Jason: Take us through what it was like after you was selected but before you launched.

Jake: Sure. So after we were selected we came in and we met with you and the team. We basically sat down and said, “What is our pitch going to look like?” Our product, at that point, was not very polished on the UI side. It didn’t look that nice.

Jason: You didn’t have a designer, clearly. You just had developers working and that showed.

Jake: Right. I think when we pitched you we just pitched you with wire frames.

Jason: I remember. Yeah.

Jake: You kind of gave us your blessing on the wire frames. We basically spent the next month making those wire frames a reality. So when we pitched at Launch we had the nice visualizations and all that stuff. Which I really think helped us stand out from the rest of the pack.

Jason: Yeah. Design, a critical piece of launching on stage.

Jake: Absolutely.

Jason: So when you guys pitched on stage you got a really great response from the judges.

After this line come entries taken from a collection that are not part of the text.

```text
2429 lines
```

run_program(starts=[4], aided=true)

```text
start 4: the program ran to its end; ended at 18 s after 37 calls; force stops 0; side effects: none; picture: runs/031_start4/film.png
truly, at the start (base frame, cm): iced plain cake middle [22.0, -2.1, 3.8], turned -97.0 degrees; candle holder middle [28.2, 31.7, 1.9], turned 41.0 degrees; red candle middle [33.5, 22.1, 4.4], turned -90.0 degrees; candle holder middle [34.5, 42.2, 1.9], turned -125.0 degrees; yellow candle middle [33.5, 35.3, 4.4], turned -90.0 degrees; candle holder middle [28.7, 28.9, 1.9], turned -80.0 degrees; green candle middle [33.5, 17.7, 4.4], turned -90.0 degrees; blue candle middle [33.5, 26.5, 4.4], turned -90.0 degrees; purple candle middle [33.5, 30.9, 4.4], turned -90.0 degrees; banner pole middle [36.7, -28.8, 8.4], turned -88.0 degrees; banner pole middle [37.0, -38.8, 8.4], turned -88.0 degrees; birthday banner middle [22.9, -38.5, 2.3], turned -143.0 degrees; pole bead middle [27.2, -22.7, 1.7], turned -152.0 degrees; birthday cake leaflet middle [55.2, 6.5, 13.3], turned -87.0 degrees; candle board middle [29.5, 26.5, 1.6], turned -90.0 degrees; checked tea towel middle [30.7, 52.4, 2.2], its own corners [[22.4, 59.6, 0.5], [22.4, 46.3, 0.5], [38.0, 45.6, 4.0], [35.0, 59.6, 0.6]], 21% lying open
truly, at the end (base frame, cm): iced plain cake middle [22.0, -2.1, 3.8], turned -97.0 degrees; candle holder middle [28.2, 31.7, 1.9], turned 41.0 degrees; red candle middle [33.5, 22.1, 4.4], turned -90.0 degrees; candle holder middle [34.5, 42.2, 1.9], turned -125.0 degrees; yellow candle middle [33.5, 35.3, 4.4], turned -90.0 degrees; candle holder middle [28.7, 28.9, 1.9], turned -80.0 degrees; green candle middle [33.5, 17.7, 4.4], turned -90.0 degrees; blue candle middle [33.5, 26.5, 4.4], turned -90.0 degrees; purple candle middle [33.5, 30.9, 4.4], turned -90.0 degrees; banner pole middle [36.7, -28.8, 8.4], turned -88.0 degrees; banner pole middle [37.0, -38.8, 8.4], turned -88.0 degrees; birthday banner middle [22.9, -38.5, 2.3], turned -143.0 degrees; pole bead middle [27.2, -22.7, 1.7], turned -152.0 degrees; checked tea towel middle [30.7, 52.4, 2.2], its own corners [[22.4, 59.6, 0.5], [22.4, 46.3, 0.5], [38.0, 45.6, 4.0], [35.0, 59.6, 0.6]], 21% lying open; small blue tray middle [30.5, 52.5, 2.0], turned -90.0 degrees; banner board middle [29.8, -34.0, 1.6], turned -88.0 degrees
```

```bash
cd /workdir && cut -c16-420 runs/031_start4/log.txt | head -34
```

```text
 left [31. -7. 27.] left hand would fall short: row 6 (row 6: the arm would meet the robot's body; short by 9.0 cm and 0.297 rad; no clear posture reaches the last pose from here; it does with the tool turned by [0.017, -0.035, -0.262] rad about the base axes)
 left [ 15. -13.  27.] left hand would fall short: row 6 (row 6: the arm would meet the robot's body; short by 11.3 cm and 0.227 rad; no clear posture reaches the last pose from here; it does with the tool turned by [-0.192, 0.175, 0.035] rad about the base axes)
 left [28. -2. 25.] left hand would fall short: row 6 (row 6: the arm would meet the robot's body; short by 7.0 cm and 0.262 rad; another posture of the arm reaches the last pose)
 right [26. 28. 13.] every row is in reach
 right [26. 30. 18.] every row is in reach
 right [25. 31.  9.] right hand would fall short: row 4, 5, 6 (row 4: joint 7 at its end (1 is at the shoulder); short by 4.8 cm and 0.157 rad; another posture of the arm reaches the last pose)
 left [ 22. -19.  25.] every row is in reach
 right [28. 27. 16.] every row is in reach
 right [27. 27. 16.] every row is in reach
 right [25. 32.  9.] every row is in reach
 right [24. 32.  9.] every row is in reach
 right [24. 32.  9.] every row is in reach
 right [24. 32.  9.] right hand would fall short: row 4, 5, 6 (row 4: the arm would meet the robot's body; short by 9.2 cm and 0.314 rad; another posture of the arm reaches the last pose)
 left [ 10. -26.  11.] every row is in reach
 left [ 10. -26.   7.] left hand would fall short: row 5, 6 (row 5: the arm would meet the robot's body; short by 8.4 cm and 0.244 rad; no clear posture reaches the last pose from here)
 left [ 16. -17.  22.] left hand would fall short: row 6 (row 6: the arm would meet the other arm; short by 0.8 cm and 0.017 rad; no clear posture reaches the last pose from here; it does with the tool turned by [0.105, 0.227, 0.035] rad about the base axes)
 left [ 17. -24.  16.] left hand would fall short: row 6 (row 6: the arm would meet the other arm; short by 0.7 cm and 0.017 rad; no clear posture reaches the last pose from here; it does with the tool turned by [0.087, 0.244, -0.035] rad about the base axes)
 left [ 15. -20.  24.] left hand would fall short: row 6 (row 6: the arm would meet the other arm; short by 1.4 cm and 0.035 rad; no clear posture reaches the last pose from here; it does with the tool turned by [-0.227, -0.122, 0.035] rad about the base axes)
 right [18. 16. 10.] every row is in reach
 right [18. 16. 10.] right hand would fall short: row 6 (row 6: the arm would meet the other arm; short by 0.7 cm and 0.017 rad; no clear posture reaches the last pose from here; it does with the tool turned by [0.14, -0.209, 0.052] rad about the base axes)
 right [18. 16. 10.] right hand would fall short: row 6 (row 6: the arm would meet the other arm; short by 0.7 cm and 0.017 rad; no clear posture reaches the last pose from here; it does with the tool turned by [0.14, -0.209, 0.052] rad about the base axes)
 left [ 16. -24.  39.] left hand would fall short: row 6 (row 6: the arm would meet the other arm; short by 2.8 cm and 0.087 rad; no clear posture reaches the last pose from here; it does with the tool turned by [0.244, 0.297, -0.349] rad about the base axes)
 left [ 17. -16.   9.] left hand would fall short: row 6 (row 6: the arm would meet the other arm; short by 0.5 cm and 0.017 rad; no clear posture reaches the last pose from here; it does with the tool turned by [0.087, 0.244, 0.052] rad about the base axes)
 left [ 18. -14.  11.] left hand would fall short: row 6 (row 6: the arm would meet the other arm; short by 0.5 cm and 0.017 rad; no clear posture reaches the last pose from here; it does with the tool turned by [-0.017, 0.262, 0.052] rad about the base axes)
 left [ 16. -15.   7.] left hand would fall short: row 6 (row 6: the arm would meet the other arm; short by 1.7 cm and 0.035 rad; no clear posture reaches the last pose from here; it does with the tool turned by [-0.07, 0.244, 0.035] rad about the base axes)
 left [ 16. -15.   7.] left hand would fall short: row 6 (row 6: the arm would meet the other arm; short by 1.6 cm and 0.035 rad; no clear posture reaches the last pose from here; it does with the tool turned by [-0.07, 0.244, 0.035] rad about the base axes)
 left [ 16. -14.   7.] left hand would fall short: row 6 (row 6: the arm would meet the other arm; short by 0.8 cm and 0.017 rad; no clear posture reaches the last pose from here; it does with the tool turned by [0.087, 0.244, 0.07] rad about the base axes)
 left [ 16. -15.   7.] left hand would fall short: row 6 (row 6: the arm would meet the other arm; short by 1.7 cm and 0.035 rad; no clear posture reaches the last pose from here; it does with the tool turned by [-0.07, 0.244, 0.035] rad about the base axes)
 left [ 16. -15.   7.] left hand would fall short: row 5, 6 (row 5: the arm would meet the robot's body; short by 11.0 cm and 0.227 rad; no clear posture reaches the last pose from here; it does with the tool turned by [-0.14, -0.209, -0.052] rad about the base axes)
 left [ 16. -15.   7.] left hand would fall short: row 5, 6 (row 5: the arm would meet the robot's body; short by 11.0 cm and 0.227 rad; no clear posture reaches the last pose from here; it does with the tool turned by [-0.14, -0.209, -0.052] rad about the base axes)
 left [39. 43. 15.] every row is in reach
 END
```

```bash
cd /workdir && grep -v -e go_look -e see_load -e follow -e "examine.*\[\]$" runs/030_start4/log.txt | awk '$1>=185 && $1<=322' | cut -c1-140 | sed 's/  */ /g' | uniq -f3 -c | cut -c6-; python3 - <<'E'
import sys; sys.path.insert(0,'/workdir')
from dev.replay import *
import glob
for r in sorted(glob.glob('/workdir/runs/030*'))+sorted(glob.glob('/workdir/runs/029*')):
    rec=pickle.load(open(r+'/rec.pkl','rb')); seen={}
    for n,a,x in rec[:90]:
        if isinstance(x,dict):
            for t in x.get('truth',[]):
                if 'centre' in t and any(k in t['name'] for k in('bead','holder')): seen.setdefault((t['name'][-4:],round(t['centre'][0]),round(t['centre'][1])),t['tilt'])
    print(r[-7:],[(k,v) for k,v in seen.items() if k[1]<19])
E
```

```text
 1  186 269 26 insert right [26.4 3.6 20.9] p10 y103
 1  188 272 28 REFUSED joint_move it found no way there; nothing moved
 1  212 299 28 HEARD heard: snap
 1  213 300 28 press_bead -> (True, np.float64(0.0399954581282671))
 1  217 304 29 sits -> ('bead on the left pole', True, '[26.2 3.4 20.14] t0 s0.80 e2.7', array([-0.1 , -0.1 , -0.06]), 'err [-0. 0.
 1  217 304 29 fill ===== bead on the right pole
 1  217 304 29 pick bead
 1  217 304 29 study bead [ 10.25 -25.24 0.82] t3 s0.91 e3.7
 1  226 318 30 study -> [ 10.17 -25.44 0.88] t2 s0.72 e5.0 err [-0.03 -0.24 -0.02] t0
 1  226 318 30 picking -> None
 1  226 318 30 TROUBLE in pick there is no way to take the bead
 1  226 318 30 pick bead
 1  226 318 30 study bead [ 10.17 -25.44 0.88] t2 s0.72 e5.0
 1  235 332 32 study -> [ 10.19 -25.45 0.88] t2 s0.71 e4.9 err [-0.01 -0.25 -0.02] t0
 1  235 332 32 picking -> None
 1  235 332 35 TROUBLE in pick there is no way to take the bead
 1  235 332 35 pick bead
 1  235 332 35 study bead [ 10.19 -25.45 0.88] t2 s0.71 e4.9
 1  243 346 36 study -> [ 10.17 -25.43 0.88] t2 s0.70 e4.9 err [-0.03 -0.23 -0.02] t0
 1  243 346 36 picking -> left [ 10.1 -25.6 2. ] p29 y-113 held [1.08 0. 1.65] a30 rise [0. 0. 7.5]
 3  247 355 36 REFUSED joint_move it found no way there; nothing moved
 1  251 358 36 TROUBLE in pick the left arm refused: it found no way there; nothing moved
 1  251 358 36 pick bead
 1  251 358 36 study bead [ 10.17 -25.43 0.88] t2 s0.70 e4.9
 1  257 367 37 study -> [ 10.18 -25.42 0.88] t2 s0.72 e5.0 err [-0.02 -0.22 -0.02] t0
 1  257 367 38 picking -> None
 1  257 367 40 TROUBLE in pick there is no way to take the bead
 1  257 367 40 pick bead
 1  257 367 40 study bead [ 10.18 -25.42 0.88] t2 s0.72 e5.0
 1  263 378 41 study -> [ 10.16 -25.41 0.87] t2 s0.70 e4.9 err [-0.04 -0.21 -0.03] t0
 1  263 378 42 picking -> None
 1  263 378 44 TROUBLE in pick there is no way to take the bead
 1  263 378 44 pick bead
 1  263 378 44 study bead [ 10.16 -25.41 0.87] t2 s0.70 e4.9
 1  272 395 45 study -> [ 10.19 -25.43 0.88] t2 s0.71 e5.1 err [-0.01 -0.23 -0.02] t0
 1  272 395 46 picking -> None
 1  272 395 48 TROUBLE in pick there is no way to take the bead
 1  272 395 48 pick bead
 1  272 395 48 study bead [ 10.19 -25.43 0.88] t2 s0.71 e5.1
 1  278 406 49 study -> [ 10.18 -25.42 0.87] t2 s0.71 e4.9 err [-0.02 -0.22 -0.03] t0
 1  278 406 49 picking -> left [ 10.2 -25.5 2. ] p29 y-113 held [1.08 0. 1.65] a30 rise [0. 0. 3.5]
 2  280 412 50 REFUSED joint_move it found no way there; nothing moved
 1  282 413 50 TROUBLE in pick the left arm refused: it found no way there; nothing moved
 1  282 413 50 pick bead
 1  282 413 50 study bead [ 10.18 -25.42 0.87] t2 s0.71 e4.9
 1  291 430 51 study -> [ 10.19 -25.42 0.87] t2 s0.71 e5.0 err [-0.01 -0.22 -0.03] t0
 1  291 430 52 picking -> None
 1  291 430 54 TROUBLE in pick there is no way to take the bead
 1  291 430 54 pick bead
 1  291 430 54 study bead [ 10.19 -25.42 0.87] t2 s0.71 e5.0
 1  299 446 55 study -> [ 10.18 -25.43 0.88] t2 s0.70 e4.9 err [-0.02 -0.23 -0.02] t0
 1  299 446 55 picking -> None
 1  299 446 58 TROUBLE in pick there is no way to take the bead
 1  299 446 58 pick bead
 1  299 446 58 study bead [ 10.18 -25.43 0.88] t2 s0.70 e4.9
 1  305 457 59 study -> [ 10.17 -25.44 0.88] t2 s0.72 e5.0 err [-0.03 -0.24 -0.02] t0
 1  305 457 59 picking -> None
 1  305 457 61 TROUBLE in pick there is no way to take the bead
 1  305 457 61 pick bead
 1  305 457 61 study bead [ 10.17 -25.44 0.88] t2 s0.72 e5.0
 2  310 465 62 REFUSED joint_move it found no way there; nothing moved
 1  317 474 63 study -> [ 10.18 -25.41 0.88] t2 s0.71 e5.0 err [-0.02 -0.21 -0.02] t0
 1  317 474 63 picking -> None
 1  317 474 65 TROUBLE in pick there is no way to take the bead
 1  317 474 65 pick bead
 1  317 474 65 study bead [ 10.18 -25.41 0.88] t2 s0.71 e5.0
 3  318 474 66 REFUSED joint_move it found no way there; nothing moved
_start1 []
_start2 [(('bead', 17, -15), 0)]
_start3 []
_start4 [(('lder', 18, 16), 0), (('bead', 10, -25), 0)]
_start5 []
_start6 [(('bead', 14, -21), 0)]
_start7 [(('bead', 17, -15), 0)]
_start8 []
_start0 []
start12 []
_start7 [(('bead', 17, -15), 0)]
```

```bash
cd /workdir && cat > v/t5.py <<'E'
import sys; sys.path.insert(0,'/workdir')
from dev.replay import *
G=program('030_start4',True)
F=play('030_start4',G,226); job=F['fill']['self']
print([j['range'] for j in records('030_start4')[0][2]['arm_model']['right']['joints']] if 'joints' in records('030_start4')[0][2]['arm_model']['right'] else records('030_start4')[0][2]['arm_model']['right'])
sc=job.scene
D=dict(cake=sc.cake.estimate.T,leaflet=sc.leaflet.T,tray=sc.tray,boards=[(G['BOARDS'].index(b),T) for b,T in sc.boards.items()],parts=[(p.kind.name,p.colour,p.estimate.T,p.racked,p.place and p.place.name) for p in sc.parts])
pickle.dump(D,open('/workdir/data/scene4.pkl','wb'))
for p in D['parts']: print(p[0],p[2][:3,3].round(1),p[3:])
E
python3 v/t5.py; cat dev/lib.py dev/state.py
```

What was the response like?

Jake: Let’s see. I think one of the judges said there were two companies he would right a check for today. We were one of those companies. That was great.

Jason: Who was that? David Sacks or Dave McClure. I can’t remember. I do remember somebody saying that.

Jake: We’re still trying to wrap up that conversation.

Jason: Oh. So you won’t say.

Jake: Yeah.

Jason: So you can go back… anybody’s who’s watching just type in Zillabyte launch and you can watch the Q&A.

Jake: Yeah.

Jason: So we’ll see. But you had people, on the spot, at the event offer to invest?

Jake: Absolutely. Absolutely.

Jason: Really? How many? How often?

Jake: People will come and say, “Hey we want to meet as soon as possible.” So we had one VC who we actually pitched about a year ago. They passed at that point. They saw us at Launch and they got excited. They blocked off… basically let us set the schedule. Blocked off whatever time was available. Convenient for us. We pitched them the next week and they committed, I think, 24 hours later.

Jason: Wow.

Jake: So that was awesome.

Jason: Really persistence and resiliency winds up getting a yes from somebody who a year earlier gave a no.

Jake: Absolutely. Absolutely.

Jason: So what was your take on that as an entrepreneur?

Jake: Obviously persistence goes a long way. Even the VCs when they… What I’ve learned about VCs is that when they reject you the first time. They really do respect persistence. It shows that you will do whatever it takes to make a company successful. Persistence is one of those signals that entrepreneurs give off that really demonstrate that.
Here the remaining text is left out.